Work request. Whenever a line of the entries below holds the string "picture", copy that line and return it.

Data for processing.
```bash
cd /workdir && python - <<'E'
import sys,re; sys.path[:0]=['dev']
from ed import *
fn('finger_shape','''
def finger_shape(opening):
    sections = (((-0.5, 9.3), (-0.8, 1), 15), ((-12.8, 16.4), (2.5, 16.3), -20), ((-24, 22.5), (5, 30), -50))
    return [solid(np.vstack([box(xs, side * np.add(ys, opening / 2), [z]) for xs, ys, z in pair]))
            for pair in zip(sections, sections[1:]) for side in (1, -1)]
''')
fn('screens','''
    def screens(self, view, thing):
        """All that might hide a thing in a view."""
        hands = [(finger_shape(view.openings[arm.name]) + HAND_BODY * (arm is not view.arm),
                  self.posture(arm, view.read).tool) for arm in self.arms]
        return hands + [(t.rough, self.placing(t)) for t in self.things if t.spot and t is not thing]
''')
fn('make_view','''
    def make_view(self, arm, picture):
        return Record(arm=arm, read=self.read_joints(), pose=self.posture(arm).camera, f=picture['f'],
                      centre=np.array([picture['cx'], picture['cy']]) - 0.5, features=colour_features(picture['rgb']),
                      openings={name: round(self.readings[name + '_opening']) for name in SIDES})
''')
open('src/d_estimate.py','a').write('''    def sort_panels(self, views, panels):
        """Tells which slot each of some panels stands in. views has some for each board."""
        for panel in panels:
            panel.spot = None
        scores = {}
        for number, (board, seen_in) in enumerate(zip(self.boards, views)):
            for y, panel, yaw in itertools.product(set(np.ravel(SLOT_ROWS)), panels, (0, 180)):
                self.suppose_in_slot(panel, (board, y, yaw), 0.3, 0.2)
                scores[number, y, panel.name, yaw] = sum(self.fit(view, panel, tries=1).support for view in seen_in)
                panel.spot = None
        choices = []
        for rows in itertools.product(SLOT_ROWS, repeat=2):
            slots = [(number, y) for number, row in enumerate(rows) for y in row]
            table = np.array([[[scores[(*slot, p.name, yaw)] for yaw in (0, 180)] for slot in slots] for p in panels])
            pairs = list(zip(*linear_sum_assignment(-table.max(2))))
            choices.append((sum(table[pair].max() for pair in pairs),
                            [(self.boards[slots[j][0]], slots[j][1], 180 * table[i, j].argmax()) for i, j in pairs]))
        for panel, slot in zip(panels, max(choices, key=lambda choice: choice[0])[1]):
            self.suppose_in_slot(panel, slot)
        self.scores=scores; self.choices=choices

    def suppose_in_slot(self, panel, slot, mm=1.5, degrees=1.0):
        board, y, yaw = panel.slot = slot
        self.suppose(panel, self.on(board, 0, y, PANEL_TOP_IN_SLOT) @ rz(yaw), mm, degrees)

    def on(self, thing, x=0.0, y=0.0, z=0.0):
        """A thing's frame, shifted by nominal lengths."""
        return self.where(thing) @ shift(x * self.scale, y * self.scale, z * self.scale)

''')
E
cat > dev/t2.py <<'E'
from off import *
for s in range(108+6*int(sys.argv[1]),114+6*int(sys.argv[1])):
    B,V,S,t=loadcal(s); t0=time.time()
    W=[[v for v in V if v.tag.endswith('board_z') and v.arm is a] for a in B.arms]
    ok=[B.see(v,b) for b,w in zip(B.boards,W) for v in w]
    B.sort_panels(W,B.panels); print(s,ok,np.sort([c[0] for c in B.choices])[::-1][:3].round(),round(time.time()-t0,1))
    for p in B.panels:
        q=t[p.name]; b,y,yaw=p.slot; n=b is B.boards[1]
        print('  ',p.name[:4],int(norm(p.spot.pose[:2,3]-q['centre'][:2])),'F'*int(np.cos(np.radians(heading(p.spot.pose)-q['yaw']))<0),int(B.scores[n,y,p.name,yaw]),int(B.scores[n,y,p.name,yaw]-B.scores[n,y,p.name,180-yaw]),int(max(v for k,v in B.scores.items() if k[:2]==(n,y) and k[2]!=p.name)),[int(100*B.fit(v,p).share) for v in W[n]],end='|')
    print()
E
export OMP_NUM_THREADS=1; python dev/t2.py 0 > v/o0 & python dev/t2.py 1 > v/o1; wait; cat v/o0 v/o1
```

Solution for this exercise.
    def make_view(self, arm, picture):
        return Record(arm=arm, read=self.read_joints(), pose=self.posture(arm).camera, f=picture['f'],
                      centre=np.array([picture['cx'], picture['cy']]) - 0.5, features=colour_features(picture['rgb']),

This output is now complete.